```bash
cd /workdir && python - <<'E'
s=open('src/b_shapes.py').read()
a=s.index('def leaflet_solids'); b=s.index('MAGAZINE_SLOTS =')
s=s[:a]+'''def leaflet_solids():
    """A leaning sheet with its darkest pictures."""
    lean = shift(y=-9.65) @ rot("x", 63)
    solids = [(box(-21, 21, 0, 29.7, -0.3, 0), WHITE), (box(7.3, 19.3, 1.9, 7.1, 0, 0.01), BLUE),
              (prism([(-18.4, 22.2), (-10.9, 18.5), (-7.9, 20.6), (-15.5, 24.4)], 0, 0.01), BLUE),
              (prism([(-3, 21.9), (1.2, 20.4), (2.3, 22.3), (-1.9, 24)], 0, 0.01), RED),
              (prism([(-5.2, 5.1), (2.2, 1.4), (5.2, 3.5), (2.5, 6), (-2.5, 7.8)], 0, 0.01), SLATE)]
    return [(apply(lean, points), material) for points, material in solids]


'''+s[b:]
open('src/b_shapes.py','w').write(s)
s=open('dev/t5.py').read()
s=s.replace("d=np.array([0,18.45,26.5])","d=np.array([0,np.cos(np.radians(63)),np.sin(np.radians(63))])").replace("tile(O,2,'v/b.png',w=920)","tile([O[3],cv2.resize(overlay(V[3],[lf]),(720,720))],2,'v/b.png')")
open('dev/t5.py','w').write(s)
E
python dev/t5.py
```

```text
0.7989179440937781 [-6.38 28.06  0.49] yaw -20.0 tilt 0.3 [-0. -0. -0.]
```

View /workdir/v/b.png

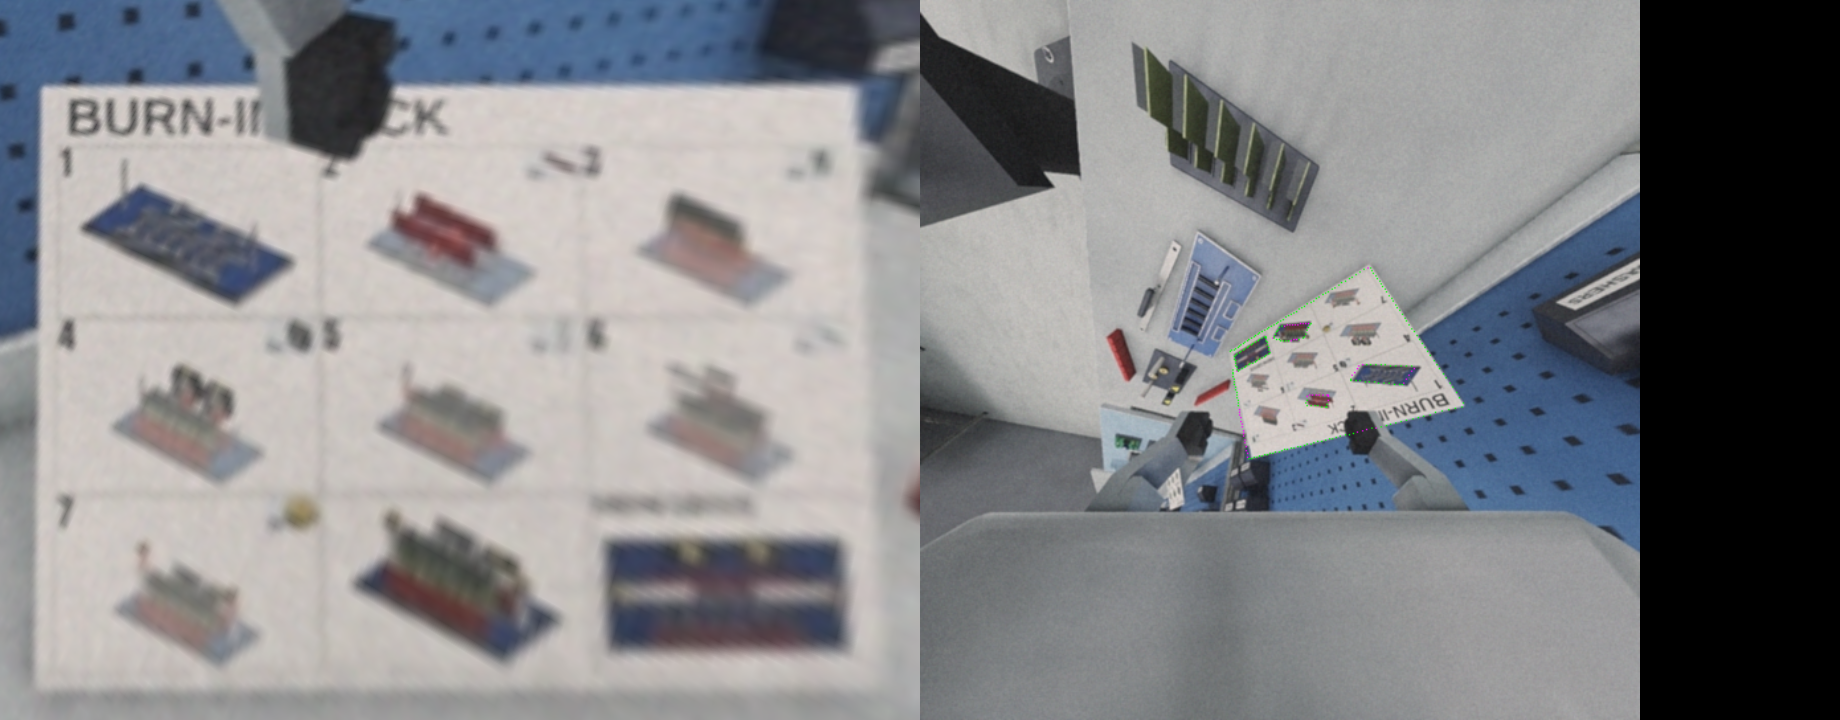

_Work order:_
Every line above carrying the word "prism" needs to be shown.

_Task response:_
              (prism([(-18.4, 22.2), (-10.9, 18.5), (-7.9, 20.6), (-15.5, 24.4)], 0, 0.01), BLUE),
              (prism([(-3, 21.9), (1.2, 20.4), (2.3, 22.3), (-1.9, 24)], 0, 0.01), RED),
              (prism([(-5.2, 5.1), (2.2, 1.4), (5.2, 3.5), (2.5, 6), (-2.5, 7.8)], 0, 0.01), SLATE)]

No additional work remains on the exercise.